Ultra Orator Spell
I become the song I’ve been
singing alone in this field with you.
What deal did we make that leaps
so far behind both into the horizon
and from it? Some grim comfort
has come my way in the form
of an ox. The ox struggles to remain
in my consciousness, an unfounded
howl yearning to ring around
a ventriloquist’s echo. I’ve become
too busy for such nonsense, so I cast
it into the places where I retreat myself,
the ecstatic, gratitudinal rest and re-
storation of popular music. My goal
isn’t to unfold popular music once
more, rather it is to speak now to
how the animals say it better. Make
the nominal joy render justice. Make
a joke of nothing. Grade this remark
holding no reluctance today, only hope.
Copyright © 2021 by Soham Patel. Originally published in Poem-a-Day on November 9, 2021, by the Academy of American Poets.
“‘Ultra Orator Spell’ began as an N+7 procedure. The source text was a much better poem from Prageeta Sharma’s book, The Opening Question.

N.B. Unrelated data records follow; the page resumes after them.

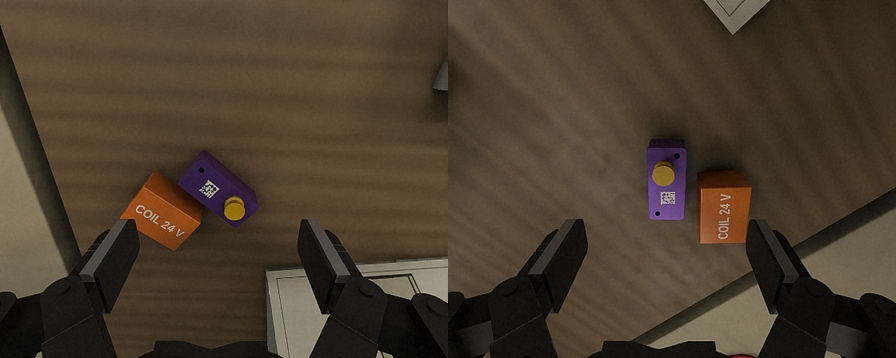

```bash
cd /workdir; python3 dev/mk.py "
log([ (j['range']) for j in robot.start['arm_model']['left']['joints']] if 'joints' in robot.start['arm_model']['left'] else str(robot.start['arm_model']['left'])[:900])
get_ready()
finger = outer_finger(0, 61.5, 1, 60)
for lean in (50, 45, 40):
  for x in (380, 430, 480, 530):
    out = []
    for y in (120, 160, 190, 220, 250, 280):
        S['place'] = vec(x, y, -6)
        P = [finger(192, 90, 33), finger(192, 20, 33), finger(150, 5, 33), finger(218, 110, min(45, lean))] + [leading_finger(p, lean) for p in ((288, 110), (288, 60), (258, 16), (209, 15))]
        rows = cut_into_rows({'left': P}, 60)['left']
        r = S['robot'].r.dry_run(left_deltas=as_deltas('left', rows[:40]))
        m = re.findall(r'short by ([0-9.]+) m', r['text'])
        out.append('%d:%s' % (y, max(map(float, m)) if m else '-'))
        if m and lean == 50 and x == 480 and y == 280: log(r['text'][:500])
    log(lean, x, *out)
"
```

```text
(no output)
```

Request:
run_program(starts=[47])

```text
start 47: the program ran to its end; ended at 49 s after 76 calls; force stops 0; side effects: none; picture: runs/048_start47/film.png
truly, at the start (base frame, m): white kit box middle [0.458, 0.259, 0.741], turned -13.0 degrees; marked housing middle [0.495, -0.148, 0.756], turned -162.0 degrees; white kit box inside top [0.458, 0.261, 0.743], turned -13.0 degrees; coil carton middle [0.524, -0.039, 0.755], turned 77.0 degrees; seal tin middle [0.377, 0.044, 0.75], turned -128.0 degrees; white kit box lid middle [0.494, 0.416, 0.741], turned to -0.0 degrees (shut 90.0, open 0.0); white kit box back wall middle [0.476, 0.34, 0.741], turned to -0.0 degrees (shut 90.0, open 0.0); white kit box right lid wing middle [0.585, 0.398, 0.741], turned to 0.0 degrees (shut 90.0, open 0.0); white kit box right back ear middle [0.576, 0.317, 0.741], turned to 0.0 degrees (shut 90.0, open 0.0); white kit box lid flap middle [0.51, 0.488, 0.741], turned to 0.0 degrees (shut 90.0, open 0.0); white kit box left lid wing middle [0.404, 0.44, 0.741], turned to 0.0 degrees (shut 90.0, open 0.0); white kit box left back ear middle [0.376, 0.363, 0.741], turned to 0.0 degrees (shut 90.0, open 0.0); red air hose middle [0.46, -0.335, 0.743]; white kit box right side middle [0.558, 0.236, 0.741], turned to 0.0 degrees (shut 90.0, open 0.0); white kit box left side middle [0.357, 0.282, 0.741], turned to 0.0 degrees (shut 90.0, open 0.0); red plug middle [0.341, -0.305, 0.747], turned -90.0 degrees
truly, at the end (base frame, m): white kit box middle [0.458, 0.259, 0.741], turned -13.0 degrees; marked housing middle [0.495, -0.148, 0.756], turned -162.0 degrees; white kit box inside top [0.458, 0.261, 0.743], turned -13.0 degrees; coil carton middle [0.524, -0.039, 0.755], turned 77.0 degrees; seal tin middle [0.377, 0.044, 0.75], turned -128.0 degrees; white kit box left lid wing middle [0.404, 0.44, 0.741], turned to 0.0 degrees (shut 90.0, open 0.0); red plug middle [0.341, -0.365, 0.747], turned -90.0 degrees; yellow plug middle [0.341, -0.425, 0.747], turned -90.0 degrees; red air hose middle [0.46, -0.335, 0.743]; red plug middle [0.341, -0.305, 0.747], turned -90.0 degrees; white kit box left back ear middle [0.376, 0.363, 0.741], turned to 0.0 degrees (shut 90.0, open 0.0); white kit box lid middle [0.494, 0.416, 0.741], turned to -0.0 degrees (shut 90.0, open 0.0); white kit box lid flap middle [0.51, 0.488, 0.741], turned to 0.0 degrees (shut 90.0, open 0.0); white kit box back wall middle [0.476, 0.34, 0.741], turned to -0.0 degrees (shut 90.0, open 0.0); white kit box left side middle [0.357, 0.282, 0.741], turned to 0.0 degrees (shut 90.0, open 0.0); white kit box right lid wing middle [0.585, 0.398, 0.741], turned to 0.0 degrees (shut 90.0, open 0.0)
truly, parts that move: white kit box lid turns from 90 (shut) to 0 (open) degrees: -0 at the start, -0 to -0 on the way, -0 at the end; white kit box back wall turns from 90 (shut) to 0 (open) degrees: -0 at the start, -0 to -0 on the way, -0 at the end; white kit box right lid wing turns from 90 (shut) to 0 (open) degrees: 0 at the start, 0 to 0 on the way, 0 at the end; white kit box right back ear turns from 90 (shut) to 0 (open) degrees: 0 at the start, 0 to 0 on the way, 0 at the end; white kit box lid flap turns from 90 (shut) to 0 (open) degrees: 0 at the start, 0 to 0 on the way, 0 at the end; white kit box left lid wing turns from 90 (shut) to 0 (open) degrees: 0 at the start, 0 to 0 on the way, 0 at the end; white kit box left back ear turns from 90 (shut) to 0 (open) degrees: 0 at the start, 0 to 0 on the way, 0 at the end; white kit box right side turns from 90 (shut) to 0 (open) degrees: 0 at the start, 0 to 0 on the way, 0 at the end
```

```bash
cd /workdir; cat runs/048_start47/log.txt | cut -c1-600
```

I used an old dictionary, one that’s falling apart and has pages missing, one that one of my favorite uncles used when he was learning how to read, write, and speak English. The word grim in this poem was grief in Sharma’s, so while revising I chose to add the word comfort for her right after. Like with most all of my aleatory exercises, the result ended up being at once a kind of ars poetica and something about love.”